KARACHI: Leading businessmen gathered at the Federation of Pakistan Chambers of Commerce and Industry (FPCCI) to analyse the looming threat of a Sri Lanka-like economic emergency as the dollar hit an all-time high of Rs224.92 against the local currency in the interbank market on Wednesday.

FPCCI President Irfan Iqbal Shiekh said the rupee’s free fall has reached a point where it has become a threat to national security as the letters of credit (LCs) for petroleum imports were being opened at a much higher rate than the interbank rate.

He feared that a serious law and order situation might emerge in the event of any fuel shortages for transportation and electricity generation. “We are not far from a Sri Lanka-like scenario and radical decisions are needed to reverse the situation,” he warned.

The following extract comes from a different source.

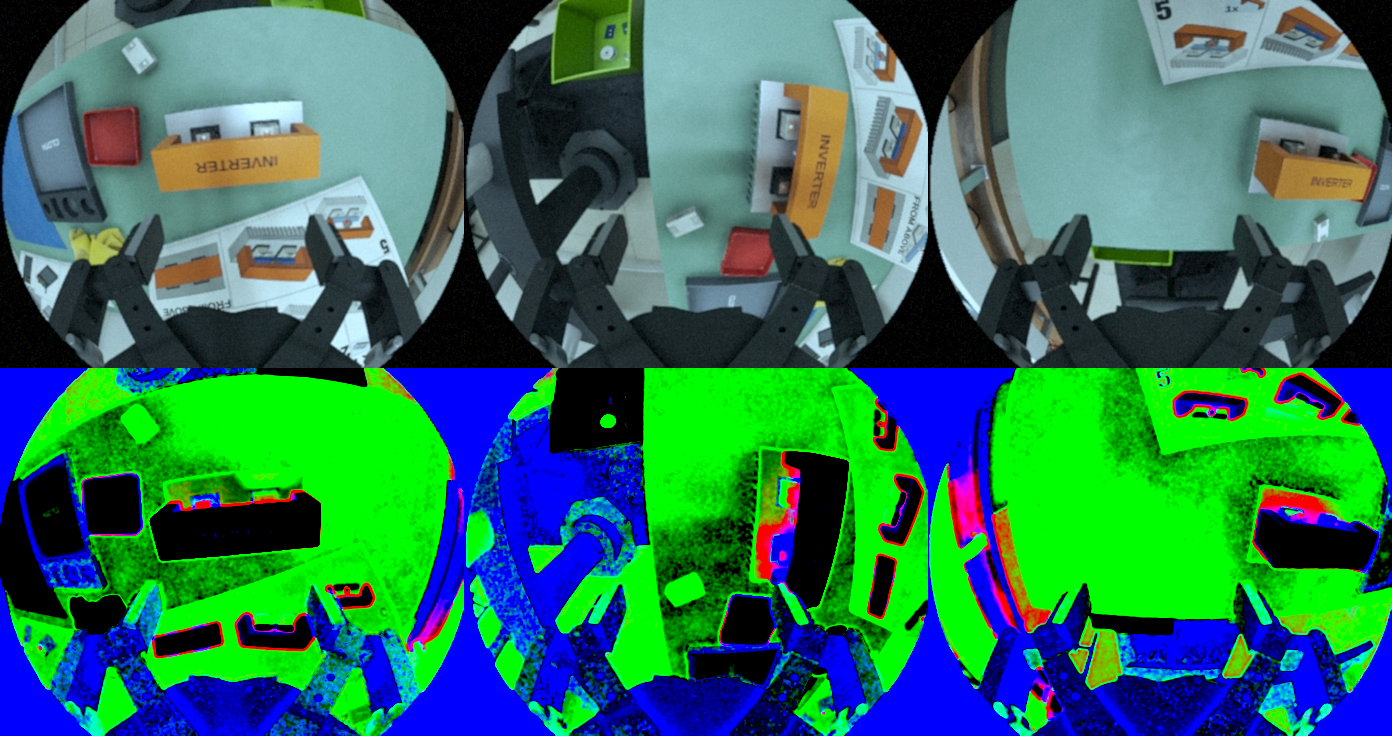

According to an FPCCI’s press release, leading businessman Aqeel Karim Dhedhi expressed his shock that despite the fact that many numbers are showing improvement over the last few weeks, such as global oil prices, declining edible oil prices and better supplies of many other commodities, the government has failed to rein in inflation.

Urge central bank to play role to end exchange rate volatility

The FPCCI chief emphasised that the State Bank of Pakistan (SBP) cannot continue with the free-floating exchange rate and has to apply regulatory tools to minimise speculation and uncertainty. He added that the country does not even have enough foreign exchange reserves to cover two months of imports.

Despite a foreign exchange bloodbath, the government has failed to appoint a governor for the SBP, which reflects poorly on the government’s seriousness in dealing with the situation, he said.

Patron Karachi Wholesalers Grocers Group (KWGA) Anis Majeed said the landing cost of imported pulses had increased by Rs7-8 per kg in the last 10 days due to continuous rupee deprecation against the dollar and its impact had not been passed to the wholesale rates by the traders due to uncertain future exchange rates. Traders import pulses under cash against documents rather than through opening letters of credit.

He said pulse imports already decreased by 29pc to 897,352 tonnes ($611m) in FY22 from 1.266m ($709m) in FY21. The average per tonne price rose to $681 from $560.

In a statement, Korangi Association of Trade and Industry (KATI) President Salman Aslam, said the business community had serious reservations about the government’s mysterious silence for not taking any steps to manage the declining economy.

He said that the value of the rupee was depreciating artificially, leaving the currency free-floating in the market and causing severe losses to the economy. Investors have lost confidence after the stock market crash and the negative rating of Pakistan by Fitch rating agency.

Mr Aslam predicted a storm of inflation if the rupee continued to fall against the dollar.

The president of the North Karachi Association of Trade and Industry (NKATI), Faisal Moiz Khan, urged the SBP to adopt effective strategies to stabilise the rupee and curb the continued appreciation of the dollar.

The SBP needs to play its role as a regulator to prevent a further rise in the dollar price, he said, fearing that Pakistani products would become uncompetitive in the world markets after the rising landing cost of imported raw materials in view of persistent rupee devaluation besides creating difficulties in timely fulfillment of export commitments.